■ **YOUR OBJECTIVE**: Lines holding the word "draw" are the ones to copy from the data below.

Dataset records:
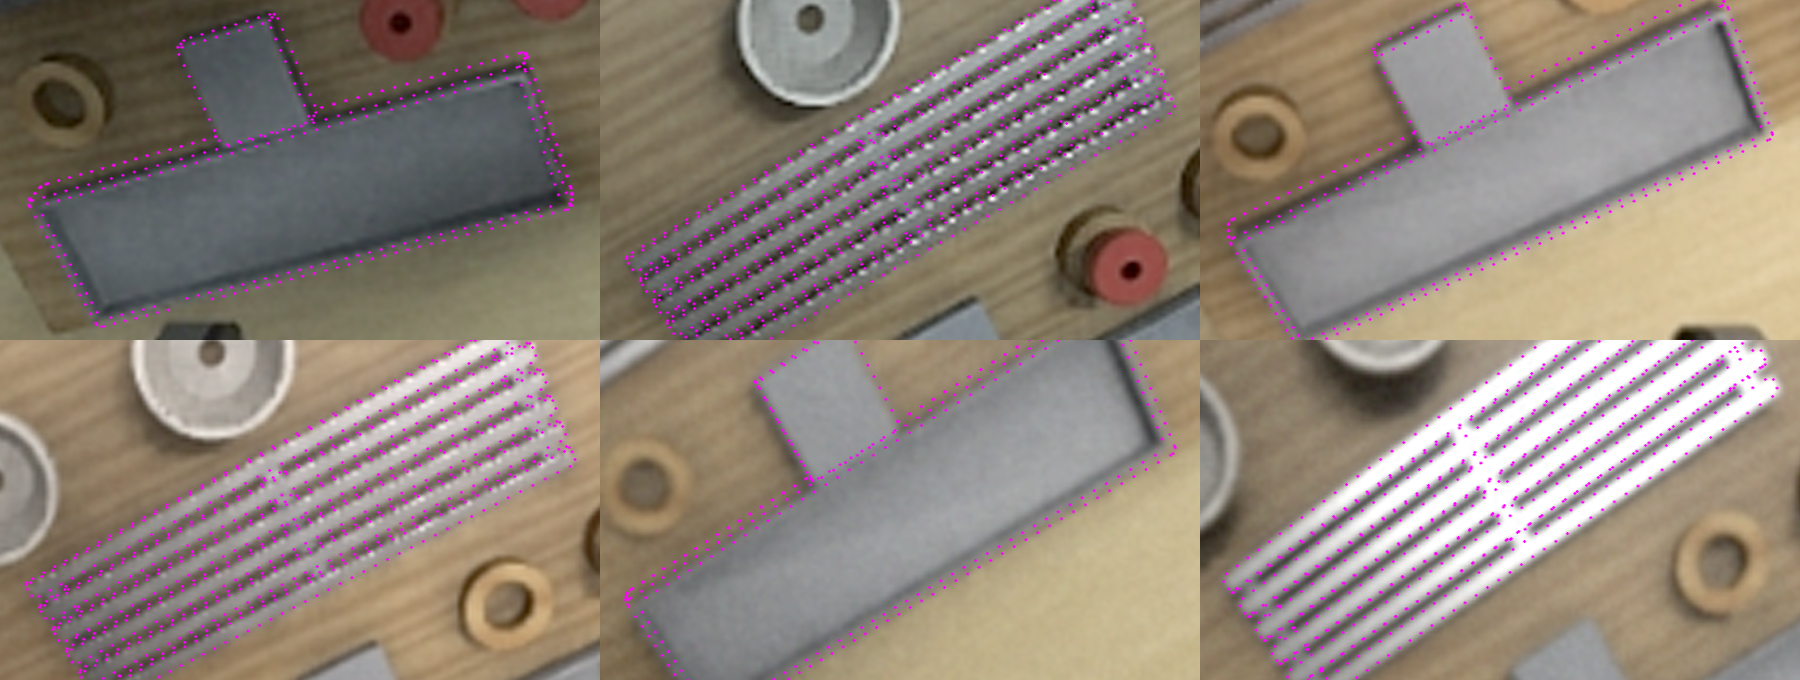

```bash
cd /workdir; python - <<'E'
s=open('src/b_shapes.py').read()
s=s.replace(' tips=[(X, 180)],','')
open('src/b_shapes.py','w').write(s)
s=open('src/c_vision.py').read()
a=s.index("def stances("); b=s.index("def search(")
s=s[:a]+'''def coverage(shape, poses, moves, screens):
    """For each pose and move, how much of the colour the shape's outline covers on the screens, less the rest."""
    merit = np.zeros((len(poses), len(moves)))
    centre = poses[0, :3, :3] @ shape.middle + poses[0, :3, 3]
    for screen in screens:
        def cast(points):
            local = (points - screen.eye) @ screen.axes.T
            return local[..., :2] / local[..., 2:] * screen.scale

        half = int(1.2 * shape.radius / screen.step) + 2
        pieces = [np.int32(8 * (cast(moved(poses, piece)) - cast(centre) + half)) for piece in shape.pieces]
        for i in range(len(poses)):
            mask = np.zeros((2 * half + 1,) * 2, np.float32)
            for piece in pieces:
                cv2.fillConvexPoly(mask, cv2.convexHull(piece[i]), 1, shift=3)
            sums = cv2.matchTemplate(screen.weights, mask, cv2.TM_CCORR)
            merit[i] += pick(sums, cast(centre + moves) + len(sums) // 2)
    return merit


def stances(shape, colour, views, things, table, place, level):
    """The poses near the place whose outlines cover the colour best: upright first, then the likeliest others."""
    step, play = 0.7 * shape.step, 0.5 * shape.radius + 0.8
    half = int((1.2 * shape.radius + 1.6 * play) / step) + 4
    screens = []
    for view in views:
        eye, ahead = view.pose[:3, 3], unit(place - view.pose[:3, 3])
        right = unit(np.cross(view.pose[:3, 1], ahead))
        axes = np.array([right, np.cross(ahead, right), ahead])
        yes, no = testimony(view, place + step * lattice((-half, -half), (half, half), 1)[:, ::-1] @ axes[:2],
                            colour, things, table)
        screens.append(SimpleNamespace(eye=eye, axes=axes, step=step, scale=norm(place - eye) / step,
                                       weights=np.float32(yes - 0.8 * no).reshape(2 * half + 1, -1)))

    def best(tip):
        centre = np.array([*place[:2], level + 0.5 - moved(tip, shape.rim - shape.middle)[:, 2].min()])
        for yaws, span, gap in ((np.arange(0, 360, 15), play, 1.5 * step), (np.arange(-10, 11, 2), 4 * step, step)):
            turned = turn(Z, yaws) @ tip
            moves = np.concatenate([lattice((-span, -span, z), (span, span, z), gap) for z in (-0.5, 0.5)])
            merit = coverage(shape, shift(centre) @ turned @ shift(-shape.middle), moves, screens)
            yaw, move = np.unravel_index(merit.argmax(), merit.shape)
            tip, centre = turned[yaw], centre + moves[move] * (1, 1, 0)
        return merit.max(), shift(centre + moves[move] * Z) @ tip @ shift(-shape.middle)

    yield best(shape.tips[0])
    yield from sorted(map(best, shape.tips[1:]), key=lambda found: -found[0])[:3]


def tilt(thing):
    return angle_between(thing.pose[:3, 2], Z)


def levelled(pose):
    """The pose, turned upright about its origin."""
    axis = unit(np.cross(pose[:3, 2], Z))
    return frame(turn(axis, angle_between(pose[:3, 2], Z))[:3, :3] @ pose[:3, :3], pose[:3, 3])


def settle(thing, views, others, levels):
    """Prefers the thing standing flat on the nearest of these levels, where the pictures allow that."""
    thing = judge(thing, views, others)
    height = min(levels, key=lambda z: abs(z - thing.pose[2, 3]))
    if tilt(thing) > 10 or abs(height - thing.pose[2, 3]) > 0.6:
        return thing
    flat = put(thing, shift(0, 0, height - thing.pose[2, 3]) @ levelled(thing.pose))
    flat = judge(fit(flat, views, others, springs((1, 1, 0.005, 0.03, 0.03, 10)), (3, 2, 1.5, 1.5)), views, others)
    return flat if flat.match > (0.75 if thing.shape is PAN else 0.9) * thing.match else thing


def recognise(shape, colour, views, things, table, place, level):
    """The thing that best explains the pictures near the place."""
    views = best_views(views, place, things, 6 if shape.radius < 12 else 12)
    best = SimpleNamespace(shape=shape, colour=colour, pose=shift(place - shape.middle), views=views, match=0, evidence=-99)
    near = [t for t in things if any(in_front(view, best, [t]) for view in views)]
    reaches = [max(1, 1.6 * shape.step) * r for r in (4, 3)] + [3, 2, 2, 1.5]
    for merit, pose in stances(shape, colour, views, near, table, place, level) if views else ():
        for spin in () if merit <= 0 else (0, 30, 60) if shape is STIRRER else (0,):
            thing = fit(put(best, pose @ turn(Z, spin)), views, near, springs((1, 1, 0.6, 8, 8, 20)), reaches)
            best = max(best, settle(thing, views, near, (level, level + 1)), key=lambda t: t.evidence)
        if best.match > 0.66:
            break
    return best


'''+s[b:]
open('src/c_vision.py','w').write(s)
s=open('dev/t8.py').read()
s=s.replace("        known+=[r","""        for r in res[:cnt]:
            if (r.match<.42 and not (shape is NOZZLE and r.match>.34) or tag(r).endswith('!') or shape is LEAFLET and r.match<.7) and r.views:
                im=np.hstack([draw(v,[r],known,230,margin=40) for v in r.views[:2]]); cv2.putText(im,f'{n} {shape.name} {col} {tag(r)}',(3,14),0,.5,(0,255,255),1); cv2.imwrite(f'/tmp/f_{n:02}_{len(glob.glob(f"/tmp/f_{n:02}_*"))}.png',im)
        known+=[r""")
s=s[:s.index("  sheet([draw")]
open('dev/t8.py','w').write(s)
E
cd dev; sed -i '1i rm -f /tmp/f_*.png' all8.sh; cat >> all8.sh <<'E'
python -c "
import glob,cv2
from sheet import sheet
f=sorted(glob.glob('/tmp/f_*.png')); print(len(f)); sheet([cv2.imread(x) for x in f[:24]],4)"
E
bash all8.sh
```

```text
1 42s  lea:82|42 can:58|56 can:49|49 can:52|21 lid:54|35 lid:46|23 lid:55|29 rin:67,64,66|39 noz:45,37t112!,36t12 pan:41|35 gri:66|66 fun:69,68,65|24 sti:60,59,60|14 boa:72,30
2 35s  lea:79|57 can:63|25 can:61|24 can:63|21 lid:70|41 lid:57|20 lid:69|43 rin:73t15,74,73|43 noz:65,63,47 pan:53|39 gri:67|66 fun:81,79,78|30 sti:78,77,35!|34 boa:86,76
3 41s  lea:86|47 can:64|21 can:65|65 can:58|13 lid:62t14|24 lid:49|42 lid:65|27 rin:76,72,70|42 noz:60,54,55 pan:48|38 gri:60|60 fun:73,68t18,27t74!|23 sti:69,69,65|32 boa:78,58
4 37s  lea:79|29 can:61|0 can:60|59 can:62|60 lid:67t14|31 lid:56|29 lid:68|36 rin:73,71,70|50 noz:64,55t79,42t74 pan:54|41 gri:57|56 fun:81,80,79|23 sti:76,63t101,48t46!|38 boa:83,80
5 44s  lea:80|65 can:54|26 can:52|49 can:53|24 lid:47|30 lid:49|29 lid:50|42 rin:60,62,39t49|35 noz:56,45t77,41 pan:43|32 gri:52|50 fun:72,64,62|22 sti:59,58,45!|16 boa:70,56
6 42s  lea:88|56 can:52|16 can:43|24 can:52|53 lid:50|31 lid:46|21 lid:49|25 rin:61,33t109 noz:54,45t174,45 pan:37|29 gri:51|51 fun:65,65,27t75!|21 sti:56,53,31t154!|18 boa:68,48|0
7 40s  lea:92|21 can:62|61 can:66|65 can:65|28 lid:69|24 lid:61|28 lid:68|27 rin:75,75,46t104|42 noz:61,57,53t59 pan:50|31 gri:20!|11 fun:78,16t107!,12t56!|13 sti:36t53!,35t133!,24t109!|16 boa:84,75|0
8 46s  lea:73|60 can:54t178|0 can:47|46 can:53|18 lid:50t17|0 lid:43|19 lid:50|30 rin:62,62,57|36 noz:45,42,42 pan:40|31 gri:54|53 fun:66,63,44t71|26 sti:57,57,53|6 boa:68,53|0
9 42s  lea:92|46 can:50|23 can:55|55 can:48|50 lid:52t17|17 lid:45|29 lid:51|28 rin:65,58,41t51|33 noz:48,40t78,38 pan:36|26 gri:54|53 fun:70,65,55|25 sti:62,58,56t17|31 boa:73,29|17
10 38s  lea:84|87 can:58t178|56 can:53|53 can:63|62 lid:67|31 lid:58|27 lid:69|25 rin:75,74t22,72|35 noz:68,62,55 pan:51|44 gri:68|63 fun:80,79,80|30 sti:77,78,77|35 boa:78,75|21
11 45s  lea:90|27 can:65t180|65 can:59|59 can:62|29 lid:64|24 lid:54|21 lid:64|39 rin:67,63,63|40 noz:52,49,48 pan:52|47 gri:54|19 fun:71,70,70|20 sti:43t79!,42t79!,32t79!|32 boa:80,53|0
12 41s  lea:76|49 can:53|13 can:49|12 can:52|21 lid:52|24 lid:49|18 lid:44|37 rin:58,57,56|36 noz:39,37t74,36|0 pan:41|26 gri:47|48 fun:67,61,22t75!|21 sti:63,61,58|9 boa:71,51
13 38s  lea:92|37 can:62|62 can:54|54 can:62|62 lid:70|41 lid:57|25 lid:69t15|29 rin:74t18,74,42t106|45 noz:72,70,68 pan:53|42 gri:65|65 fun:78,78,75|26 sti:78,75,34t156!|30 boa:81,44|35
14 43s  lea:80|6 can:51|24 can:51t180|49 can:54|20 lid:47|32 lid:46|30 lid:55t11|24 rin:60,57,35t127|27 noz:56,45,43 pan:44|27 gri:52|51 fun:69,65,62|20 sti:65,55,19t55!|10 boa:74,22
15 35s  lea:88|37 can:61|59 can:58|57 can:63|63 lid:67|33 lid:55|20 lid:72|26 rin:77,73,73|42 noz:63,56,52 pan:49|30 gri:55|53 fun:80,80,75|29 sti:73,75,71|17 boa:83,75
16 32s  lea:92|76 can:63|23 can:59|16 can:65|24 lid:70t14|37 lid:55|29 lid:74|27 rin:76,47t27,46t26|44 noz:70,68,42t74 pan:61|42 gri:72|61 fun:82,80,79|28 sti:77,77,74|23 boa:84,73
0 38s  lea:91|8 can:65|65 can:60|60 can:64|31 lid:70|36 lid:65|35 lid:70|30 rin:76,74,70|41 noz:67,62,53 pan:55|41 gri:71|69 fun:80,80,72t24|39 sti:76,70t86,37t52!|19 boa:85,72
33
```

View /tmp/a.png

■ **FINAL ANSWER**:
                im=np.hstack([draw(v,[r],known,230,margin=40) for v in r.views[:2]]); cv2.putText(im,f'{n} {shape.name} {col} {tag(r)}',(3,14),0,.5,(0,255,255),1); cv2.imwrite(f'/tmp/f_{n:02}_{len(glob.glob(f"/tmp/f_{n:02}_*"))}.png',im)
s=s[:s.index("  sheet([draw")]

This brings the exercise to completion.